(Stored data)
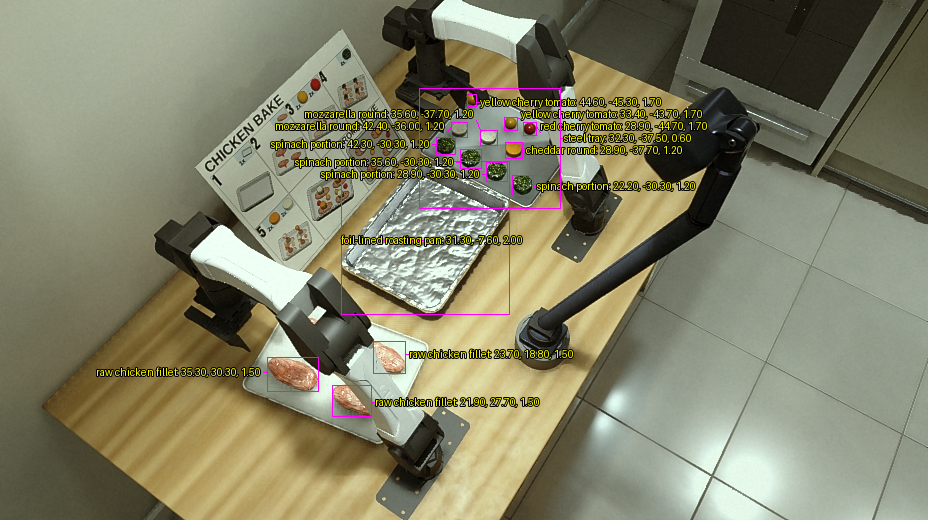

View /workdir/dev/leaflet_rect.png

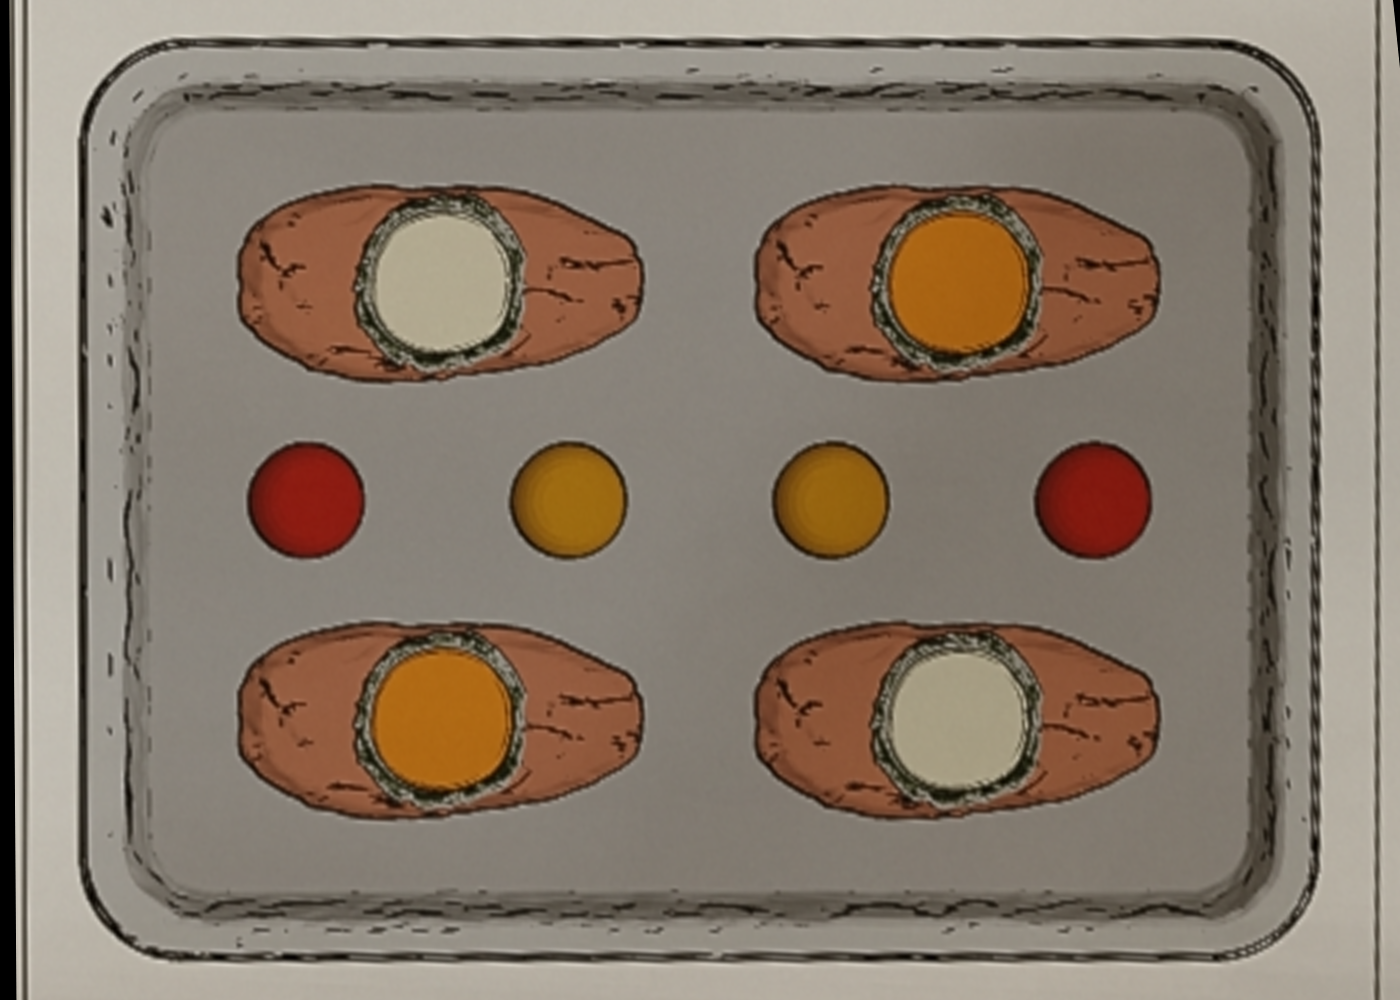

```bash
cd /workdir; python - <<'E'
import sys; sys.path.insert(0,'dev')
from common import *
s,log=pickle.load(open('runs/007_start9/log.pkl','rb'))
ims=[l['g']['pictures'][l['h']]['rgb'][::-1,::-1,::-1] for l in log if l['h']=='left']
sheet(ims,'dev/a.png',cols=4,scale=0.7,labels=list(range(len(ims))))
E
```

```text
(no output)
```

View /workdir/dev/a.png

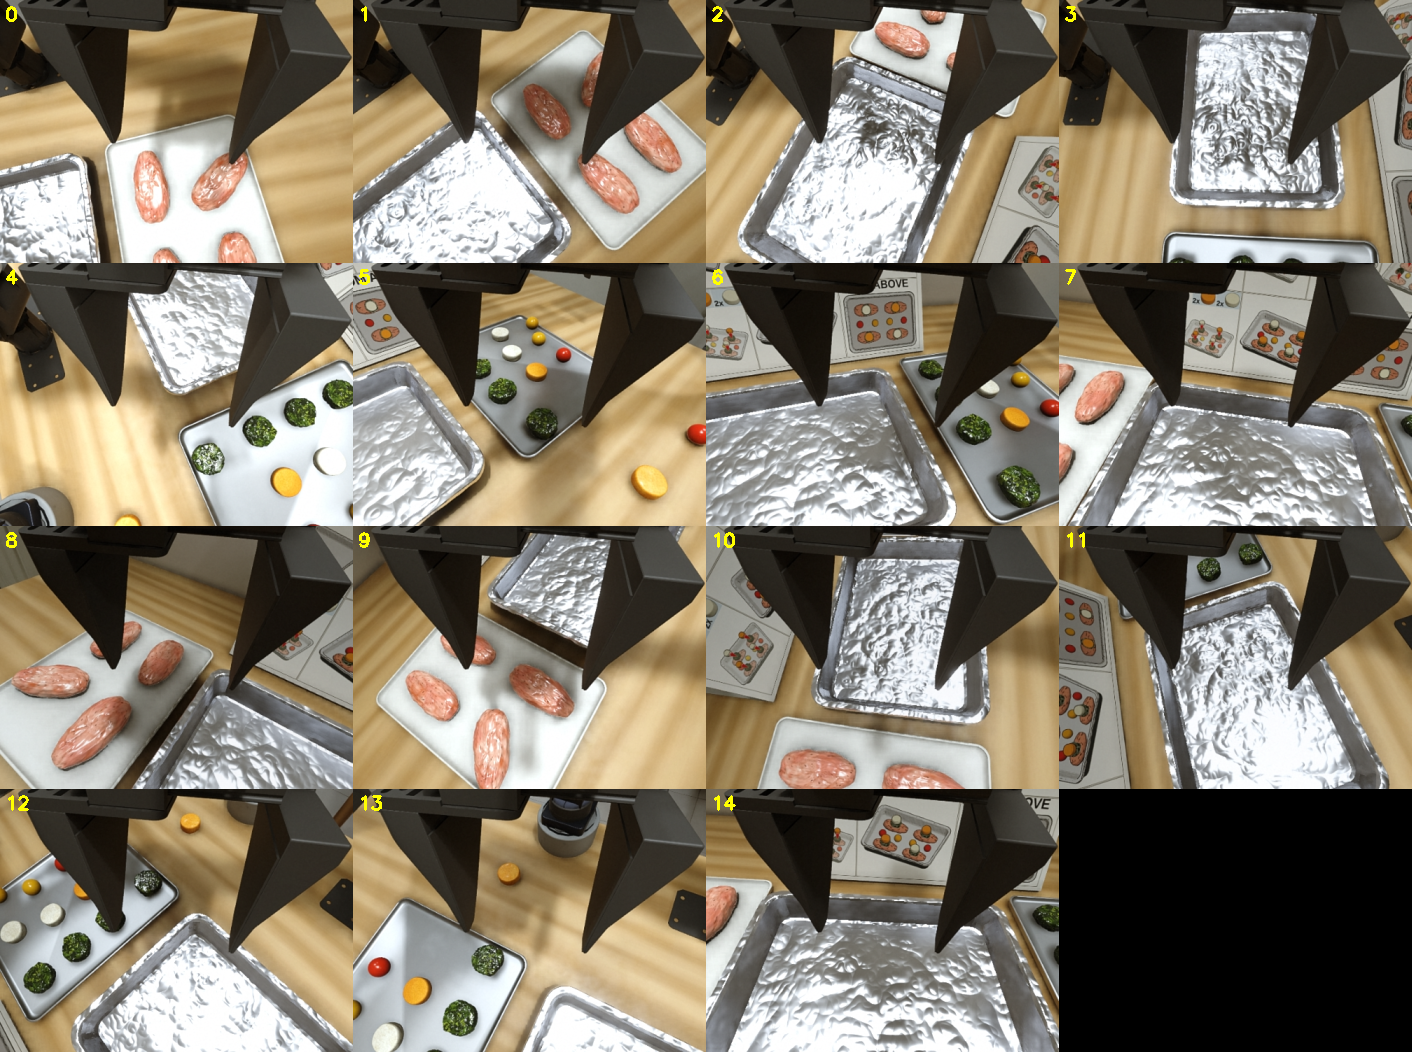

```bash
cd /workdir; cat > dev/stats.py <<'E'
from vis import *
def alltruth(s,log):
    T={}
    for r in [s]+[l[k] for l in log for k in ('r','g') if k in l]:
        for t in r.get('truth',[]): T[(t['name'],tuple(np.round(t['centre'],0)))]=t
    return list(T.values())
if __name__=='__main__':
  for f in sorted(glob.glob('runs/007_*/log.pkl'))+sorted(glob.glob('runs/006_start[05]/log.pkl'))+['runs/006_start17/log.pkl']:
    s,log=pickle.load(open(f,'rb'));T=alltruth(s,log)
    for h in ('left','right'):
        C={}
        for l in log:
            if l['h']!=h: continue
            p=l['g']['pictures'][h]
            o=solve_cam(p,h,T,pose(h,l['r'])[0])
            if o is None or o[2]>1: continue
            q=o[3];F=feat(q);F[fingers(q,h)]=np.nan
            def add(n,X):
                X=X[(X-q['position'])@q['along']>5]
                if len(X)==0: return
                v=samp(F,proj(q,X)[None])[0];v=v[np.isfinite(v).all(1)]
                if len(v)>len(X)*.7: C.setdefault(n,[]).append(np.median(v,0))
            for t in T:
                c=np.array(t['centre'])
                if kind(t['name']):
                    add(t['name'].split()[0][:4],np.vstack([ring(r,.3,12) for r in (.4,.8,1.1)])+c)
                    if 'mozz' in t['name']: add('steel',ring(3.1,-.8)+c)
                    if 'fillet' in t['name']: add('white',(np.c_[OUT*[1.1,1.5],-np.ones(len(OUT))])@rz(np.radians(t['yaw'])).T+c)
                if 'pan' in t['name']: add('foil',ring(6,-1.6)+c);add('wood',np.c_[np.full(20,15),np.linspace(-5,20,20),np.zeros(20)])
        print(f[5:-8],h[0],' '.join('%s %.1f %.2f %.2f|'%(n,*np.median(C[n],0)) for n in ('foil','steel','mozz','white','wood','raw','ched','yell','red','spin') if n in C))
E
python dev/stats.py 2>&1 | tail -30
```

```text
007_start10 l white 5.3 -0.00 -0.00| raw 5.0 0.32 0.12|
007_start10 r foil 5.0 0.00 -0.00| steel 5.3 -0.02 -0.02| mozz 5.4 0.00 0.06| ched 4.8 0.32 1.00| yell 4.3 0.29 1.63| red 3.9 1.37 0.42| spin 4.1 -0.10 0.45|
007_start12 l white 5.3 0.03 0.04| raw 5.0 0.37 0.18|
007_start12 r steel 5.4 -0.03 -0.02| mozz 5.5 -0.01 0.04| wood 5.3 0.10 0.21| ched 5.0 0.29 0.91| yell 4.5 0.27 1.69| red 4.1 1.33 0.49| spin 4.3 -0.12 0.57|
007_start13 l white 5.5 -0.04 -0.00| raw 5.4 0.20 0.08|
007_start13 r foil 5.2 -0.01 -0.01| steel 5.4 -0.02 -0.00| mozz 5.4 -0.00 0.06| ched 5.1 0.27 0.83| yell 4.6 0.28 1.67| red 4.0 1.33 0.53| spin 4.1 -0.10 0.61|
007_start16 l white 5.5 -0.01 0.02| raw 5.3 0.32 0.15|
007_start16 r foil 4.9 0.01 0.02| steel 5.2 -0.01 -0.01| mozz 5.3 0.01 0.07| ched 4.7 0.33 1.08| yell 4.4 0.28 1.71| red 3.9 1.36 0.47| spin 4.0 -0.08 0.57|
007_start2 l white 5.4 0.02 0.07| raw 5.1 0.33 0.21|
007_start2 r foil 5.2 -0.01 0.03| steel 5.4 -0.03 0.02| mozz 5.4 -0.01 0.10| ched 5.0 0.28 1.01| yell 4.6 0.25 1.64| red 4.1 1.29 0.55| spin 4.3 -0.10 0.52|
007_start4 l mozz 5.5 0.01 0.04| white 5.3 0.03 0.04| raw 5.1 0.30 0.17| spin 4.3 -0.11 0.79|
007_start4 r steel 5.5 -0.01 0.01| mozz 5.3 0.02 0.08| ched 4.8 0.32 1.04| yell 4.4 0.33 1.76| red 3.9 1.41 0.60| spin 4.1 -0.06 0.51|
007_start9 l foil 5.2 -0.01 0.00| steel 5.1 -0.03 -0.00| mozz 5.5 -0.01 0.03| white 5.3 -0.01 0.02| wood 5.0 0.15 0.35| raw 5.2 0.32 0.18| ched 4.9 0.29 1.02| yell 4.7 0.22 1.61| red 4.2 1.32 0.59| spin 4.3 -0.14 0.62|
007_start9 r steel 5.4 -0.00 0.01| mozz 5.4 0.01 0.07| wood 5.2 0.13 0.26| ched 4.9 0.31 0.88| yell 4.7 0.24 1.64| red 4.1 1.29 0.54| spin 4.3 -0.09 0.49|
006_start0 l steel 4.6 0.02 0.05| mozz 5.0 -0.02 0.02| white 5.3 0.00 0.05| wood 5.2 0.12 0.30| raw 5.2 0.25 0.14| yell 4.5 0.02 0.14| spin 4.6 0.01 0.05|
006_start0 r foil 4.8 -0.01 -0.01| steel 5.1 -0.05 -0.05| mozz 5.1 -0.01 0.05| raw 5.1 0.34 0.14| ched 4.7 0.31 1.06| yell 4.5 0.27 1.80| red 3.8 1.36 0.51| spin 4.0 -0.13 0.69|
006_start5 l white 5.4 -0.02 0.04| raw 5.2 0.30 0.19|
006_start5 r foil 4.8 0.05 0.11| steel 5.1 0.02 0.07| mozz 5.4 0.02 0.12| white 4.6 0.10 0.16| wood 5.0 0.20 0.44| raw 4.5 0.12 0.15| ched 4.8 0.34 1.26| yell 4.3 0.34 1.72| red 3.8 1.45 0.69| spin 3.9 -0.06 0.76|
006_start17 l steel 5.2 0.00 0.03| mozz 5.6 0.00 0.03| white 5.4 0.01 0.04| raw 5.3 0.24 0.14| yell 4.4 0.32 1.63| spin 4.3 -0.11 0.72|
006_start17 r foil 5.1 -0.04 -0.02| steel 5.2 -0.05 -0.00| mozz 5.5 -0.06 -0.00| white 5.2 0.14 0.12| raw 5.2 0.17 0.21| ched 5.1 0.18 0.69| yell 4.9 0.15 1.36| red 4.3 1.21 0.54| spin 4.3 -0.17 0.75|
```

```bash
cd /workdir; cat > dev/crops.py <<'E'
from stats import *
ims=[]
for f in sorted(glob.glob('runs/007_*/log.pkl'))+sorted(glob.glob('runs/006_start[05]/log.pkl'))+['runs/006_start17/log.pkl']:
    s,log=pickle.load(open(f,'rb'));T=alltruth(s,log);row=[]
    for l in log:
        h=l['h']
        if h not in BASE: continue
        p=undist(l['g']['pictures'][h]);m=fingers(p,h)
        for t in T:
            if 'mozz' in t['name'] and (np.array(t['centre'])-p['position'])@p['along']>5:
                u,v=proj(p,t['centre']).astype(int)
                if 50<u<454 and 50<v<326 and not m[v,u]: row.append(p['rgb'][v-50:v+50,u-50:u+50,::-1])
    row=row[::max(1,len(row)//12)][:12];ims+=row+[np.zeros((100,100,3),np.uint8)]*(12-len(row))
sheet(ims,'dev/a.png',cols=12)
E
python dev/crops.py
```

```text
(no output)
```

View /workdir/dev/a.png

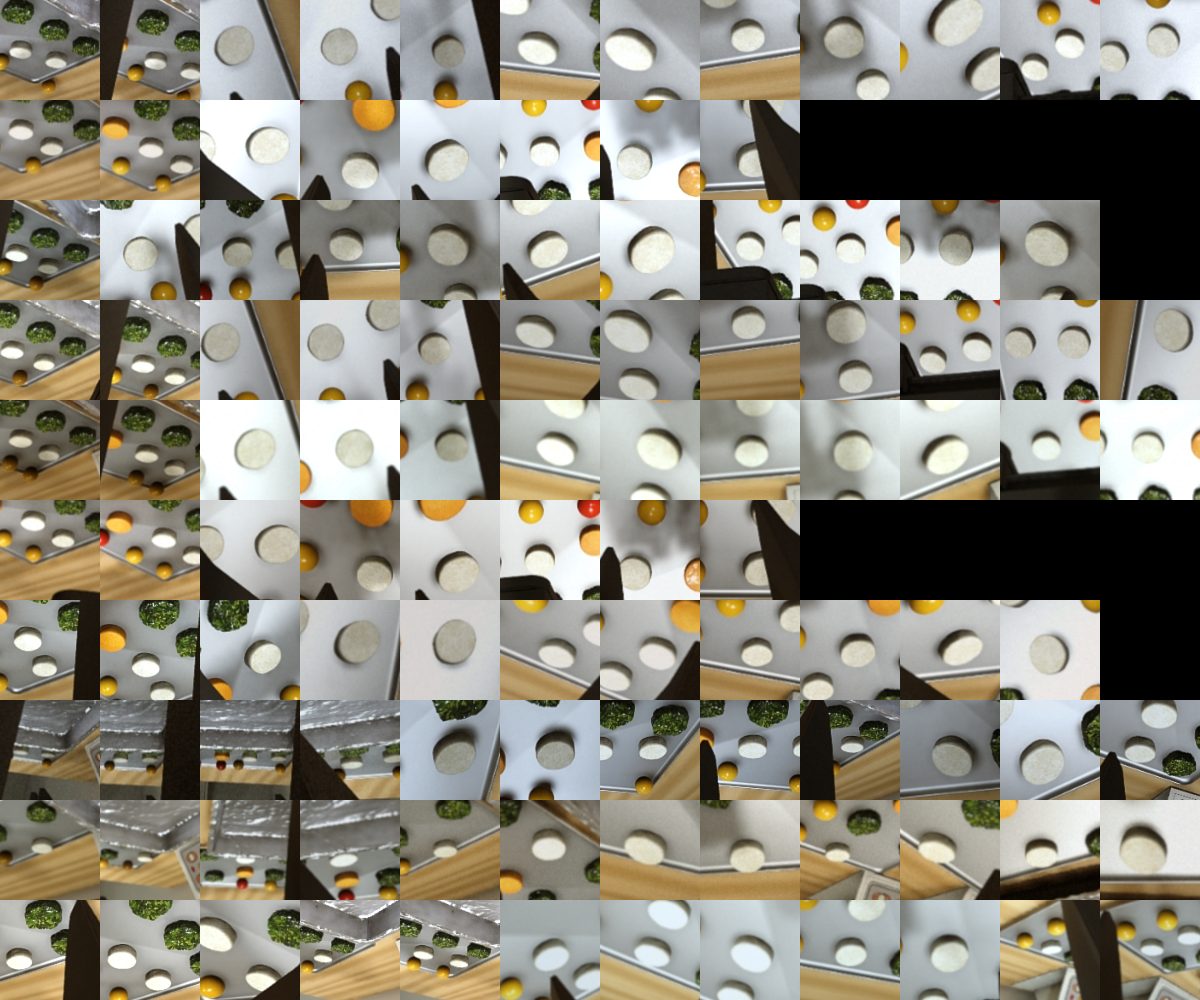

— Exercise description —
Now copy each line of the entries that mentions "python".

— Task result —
cd /workdir; python - <<'E'
python dev/stats.py 2>&1 | tail -30
python dev/crops.py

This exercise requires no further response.